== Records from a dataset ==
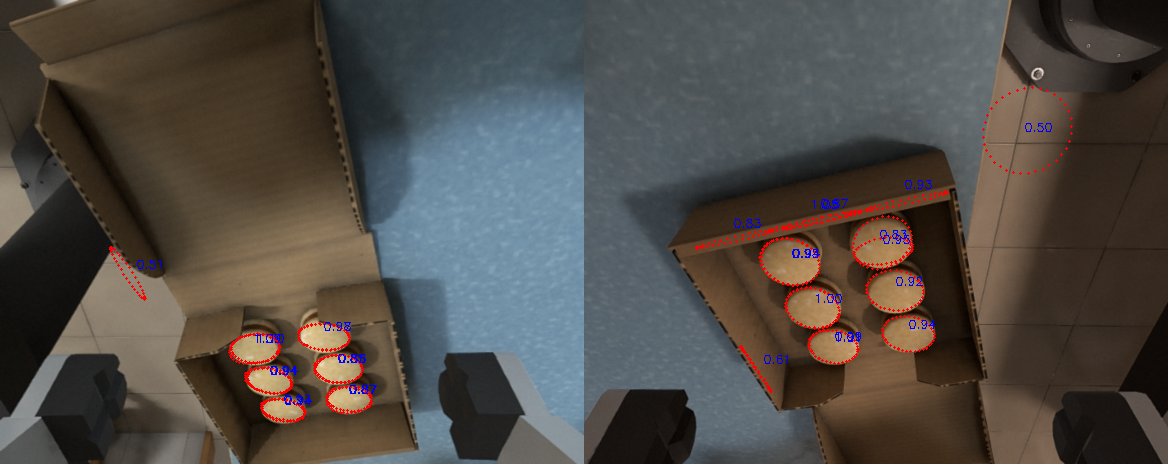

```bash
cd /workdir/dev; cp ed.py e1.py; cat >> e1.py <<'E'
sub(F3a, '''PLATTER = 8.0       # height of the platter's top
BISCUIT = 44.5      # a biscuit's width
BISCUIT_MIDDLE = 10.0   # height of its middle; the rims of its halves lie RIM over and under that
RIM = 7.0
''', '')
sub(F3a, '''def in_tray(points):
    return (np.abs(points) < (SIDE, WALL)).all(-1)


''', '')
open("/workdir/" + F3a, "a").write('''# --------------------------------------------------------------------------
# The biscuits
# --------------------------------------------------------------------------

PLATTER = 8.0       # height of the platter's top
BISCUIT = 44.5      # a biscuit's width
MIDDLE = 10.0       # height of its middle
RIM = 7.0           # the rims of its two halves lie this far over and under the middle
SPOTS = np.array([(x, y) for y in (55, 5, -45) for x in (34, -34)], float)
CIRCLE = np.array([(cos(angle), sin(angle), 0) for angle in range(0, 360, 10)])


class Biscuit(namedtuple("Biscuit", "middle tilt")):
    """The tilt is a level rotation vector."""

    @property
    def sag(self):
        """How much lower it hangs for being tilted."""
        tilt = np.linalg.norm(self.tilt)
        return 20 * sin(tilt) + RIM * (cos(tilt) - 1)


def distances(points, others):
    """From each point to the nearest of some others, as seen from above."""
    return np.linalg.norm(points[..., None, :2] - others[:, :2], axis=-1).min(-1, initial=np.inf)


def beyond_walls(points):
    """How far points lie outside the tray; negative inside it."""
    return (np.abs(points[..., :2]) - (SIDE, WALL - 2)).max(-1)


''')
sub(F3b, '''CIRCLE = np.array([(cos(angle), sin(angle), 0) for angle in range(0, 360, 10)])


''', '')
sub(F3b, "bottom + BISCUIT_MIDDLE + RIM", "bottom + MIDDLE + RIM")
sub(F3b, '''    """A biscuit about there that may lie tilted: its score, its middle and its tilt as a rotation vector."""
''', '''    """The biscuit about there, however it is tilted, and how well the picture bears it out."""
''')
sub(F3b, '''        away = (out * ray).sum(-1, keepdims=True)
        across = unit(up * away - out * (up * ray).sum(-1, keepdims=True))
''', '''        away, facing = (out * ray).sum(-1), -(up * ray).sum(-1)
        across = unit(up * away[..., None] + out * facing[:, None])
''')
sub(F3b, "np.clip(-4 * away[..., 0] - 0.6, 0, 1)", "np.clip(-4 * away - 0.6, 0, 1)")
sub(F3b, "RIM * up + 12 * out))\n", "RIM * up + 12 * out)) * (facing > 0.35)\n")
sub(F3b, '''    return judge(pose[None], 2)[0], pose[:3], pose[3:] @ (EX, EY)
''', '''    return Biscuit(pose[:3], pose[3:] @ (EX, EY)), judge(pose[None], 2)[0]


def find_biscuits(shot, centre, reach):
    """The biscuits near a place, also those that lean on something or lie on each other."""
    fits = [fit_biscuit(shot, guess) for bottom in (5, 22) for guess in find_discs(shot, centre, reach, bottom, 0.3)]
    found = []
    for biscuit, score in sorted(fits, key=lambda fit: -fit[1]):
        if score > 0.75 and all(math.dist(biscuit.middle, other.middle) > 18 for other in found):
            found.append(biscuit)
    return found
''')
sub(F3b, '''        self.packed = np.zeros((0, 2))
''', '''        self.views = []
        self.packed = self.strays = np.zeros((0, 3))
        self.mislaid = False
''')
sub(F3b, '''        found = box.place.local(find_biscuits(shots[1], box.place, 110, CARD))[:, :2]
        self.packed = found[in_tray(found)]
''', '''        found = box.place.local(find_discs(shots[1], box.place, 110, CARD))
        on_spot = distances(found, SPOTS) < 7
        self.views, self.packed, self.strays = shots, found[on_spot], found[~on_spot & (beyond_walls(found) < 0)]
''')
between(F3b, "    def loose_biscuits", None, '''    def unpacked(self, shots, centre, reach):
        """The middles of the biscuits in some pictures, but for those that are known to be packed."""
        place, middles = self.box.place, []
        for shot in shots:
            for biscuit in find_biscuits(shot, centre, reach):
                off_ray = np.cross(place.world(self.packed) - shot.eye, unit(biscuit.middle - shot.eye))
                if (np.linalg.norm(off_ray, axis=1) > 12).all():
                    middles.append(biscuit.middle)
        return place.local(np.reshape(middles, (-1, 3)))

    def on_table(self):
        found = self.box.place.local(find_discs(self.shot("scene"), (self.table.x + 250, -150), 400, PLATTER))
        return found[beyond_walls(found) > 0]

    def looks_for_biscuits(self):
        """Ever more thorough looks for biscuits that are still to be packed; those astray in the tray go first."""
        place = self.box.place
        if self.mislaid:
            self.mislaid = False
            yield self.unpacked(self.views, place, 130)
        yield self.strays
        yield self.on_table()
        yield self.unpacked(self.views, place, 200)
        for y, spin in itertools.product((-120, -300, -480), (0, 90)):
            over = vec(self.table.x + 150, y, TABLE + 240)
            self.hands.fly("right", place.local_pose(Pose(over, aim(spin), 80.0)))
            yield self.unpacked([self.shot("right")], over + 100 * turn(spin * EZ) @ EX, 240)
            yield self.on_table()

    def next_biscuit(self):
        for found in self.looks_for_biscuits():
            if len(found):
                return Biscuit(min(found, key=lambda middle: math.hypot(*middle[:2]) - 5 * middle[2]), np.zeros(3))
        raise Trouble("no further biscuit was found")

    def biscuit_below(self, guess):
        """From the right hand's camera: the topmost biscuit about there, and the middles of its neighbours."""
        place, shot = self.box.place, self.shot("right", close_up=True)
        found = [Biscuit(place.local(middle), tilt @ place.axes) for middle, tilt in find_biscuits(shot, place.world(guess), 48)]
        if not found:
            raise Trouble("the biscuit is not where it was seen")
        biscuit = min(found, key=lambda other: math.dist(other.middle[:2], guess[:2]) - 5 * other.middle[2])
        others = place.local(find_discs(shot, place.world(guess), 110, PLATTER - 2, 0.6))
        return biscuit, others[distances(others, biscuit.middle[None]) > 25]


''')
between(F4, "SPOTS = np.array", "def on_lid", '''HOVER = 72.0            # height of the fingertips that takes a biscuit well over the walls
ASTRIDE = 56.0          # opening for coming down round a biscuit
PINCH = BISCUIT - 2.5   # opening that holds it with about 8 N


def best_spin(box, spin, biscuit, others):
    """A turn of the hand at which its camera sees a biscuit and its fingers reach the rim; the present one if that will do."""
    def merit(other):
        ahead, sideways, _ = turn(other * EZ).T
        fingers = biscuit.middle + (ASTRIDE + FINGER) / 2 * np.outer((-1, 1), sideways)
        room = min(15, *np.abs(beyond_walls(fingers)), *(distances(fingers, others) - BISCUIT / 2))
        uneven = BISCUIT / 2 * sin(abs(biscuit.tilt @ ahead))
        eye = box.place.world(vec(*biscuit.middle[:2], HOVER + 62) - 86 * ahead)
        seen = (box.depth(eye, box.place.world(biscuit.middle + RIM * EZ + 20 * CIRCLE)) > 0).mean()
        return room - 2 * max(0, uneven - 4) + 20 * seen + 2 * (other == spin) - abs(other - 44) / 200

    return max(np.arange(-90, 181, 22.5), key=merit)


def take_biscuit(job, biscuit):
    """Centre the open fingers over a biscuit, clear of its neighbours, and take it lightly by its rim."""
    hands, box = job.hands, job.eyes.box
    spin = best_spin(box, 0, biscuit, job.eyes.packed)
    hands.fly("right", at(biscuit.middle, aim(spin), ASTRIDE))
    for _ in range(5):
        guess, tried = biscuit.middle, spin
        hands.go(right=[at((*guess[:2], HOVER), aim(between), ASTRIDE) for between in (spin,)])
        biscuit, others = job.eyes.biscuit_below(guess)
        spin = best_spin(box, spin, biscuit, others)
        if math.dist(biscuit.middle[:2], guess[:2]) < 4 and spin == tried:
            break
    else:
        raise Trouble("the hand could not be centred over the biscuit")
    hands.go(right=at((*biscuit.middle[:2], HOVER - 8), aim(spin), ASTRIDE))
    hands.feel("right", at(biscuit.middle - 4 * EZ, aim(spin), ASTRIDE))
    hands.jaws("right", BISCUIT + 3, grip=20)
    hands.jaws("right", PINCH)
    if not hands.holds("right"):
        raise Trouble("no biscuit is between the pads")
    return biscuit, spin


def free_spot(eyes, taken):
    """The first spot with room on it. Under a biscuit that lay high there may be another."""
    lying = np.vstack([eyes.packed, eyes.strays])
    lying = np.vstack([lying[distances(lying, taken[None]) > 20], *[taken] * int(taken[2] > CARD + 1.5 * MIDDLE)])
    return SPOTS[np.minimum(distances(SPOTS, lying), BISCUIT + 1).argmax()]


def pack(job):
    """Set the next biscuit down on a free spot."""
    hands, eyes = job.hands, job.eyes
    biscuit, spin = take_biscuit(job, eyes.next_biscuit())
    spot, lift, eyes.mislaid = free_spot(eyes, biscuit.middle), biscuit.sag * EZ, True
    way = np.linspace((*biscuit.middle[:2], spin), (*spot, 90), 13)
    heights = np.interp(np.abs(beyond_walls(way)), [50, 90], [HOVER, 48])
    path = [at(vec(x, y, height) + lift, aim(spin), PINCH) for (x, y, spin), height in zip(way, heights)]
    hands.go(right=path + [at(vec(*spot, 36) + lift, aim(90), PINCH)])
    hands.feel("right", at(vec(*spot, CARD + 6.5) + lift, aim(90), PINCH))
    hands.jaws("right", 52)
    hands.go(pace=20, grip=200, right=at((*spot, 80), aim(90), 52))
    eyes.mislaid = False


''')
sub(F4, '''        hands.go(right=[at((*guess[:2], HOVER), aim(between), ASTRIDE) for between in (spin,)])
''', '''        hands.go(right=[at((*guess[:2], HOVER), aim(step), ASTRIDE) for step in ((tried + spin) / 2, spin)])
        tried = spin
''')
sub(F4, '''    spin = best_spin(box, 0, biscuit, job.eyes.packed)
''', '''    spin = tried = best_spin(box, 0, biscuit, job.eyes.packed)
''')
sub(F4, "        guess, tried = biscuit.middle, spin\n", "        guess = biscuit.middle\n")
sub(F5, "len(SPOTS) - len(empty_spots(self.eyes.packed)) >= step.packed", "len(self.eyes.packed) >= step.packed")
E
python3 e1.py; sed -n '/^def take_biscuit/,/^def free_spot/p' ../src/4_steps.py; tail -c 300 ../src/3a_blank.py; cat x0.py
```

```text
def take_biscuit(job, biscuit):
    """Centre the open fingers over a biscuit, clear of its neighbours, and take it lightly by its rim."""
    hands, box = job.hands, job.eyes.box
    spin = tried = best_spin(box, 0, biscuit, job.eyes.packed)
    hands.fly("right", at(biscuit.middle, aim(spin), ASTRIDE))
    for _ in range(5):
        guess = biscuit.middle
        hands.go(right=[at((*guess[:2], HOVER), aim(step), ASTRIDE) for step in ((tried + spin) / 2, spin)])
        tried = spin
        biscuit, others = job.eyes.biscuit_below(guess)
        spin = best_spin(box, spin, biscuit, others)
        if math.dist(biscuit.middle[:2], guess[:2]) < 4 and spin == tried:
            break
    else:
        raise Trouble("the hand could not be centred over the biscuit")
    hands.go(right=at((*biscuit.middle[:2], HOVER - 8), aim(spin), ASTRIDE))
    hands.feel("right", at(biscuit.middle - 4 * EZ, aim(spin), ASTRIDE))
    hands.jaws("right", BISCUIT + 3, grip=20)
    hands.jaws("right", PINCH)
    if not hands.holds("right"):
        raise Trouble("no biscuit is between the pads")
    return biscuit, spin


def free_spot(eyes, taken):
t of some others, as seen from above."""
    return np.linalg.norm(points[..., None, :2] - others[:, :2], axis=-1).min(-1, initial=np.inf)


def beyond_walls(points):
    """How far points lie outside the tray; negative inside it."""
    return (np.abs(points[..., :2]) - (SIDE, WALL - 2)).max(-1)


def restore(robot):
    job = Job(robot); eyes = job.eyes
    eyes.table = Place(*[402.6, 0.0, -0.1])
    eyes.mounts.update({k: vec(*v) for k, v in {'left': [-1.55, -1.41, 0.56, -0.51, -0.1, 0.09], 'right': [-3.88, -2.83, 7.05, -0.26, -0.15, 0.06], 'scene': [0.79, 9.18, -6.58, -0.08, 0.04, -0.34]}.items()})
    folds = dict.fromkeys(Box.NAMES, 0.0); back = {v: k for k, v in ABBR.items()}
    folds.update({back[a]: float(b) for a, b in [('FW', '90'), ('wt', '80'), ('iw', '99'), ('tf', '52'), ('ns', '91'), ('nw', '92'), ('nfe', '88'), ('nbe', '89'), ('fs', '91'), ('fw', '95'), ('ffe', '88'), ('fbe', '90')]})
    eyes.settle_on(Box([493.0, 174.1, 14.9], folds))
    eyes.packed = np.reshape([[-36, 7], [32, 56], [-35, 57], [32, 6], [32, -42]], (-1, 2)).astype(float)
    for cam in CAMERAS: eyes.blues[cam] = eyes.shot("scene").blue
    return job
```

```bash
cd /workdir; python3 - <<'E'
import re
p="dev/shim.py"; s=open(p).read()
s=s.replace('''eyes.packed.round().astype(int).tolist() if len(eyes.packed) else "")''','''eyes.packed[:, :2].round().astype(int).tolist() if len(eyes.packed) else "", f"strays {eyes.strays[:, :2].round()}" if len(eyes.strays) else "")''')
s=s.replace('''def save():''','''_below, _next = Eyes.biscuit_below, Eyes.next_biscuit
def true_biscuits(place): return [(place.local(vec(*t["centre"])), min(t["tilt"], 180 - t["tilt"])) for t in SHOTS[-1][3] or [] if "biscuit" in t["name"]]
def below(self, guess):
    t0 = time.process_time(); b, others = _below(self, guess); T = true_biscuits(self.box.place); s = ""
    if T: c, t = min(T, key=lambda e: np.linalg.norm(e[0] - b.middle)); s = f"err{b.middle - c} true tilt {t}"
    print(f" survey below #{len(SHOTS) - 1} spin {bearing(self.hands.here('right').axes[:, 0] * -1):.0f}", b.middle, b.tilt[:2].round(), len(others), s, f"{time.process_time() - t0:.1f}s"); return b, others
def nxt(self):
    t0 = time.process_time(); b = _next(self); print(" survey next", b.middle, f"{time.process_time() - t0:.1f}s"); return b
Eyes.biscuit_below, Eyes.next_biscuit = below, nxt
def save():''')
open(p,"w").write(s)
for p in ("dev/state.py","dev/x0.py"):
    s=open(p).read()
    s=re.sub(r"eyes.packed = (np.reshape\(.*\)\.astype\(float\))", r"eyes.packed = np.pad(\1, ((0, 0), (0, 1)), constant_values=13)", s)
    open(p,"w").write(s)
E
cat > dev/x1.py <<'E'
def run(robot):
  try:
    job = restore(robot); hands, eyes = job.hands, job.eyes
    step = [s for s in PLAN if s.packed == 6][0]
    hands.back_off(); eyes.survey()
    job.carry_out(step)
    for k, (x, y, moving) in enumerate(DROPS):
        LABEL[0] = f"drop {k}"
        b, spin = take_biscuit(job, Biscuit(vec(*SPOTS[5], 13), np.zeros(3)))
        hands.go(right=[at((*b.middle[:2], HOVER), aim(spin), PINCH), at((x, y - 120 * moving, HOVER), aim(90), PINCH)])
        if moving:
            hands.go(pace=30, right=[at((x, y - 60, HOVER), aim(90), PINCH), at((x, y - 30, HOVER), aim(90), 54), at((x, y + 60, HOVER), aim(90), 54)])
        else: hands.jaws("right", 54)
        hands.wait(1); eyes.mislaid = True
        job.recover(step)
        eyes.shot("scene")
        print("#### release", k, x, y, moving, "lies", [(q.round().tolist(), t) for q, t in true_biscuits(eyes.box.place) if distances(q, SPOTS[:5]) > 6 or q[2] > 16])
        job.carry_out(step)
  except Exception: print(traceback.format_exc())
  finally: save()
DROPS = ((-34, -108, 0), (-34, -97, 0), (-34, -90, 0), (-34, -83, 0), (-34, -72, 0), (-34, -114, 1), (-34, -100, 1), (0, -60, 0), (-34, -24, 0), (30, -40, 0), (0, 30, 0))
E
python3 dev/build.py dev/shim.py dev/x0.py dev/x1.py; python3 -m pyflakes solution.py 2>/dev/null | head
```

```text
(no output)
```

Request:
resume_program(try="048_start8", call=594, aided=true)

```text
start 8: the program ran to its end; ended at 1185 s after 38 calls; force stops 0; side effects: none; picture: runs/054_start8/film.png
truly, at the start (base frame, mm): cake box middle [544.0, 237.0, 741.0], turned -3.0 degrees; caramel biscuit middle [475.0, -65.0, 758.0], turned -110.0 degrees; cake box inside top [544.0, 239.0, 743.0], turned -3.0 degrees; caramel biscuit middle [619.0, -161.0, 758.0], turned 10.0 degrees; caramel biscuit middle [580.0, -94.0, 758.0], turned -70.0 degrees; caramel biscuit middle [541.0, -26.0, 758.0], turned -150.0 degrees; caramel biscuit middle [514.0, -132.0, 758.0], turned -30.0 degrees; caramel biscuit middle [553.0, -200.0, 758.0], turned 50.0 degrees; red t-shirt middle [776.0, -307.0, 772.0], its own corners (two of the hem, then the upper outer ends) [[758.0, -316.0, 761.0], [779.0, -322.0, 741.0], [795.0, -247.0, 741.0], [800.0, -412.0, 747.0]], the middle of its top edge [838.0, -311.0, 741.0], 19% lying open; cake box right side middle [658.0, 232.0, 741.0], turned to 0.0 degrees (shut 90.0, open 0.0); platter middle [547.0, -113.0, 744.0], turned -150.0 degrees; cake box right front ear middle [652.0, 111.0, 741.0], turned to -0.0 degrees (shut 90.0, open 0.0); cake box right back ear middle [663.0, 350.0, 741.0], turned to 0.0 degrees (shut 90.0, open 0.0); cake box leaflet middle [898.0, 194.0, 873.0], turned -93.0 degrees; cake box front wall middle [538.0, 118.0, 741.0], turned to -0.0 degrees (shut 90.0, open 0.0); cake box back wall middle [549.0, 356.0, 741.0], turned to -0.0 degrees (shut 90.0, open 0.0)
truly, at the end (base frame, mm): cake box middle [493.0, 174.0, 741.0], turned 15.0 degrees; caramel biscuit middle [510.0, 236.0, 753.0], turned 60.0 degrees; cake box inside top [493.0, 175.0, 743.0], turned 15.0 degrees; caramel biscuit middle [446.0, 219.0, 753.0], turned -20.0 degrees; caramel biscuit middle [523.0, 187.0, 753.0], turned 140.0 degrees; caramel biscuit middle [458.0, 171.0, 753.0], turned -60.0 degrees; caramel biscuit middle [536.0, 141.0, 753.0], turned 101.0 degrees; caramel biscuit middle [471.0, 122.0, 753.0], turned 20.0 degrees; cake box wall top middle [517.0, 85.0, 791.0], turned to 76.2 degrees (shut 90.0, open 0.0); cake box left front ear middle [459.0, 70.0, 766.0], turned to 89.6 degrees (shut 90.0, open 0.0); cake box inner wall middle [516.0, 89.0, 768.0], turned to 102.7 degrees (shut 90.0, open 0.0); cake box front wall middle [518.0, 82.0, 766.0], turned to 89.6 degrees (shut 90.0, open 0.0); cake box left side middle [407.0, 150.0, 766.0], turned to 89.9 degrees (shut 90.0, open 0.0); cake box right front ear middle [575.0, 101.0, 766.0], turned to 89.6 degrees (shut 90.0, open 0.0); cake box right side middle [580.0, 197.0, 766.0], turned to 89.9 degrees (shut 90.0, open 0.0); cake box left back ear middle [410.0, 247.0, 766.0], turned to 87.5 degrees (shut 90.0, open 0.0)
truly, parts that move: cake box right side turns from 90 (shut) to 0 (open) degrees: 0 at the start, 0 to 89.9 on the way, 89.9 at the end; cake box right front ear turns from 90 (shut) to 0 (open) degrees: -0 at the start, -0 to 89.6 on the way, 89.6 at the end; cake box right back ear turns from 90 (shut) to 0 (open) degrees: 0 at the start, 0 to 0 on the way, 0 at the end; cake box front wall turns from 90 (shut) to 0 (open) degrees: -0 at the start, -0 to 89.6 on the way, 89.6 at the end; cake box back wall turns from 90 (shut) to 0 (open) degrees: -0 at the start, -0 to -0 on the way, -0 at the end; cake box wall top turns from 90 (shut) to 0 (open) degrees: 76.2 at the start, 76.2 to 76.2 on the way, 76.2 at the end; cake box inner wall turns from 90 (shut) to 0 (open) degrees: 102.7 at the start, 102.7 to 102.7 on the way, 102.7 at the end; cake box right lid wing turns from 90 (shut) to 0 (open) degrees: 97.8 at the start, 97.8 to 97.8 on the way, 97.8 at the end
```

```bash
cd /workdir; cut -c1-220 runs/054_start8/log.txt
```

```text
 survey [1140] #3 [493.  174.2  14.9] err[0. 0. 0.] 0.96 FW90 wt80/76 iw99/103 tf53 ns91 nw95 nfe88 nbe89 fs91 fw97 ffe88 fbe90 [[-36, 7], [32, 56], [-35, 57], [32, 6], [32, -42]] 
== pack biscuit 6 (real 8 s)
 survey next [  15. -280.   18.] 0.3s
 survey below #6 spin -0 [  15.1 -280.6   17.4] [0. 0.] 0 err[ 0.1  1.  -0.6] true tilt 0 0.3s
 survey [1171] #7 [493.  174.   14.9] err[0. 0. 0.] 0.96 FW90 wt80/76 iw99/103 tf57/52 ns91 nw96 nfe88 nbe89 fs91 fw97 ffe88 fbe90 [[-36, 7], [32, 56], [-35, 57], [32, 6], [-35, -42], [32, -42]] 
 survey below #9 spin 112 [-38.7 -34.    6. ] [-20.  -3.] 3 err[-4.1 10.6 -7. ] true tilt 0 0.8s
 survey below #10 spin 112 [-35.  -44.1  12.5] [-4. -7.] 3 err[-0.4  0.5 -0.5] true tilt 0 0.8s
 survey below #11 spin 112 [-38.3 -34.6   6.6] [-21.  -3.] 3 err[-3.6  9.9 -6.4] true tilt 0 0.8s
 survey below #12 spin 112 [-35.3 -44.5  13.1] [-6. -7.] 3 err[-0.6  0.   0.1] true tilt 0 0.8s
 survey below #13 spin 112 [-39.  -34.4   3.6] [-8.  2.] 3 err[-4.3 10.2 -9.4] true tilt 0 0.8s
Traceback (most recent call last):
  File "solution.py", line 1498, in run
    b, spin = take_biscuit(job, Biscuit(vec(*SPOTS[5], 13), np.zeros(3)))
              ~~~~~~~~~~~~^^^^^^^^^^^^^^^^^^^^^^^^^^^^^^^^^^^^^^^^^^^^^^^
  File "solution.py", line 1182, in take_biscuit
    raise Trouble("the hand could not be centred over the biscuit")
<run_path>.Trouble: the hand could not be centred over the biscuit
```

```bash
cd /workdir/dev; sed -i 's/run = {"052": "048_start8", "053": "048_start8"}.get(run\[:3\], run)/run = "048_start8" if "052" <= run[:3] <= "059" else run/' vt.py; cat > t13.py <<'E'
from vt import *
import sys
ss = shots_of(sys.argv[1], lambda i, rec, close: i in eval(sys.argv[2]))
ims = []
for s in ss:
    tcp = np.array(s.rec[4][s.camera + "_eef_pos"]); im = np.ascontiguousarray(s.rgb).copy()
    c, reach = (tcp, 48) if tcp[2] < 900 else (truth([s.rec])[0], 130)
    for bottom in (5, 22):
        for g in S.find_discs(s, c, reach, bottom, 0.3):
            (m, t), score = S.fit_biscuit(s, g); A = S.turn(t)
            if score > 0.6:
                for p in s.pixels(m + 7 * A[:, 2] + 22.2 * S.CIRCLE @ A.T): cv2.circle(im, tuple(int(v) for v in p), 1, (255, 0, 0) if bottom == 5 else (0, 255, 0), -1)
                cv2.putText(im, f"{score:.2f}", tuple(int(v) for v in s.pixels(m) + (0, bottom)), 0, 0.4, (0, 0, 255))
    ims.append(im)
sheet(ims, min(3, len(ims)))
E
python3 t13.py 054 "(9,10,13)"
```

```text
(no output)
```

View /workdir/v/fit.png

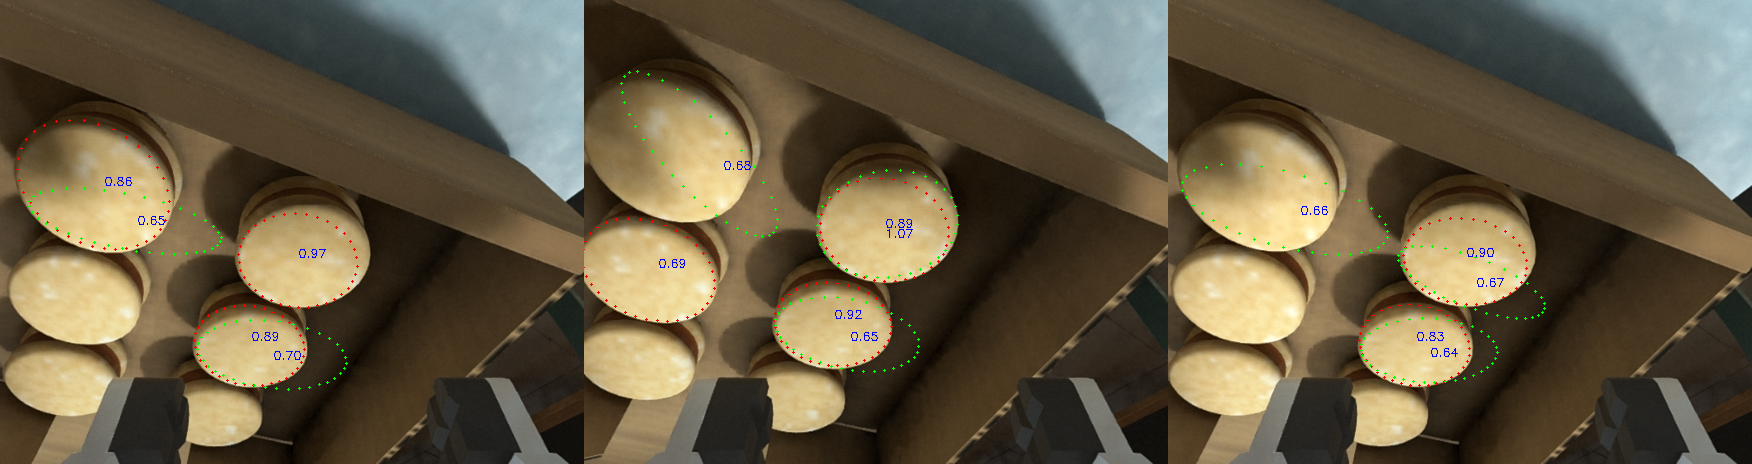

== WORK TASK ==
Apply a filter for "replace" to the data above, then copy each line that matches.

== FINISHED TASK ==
s=s.replace('''eyes.packed.round().astype(int).tolist() if len(eyes.packed) else "")''','''eyes.packed[:, :2].round().astype(int).tolist() if len(eyes.packed) else "", f"strays {eyes.strays[:, :2].round()}" if len(eyes.strays) else "")''')
s=s.replace('''def save():''','''_below, _next = Eyes.biscuit_below, Eyes.next_biscuit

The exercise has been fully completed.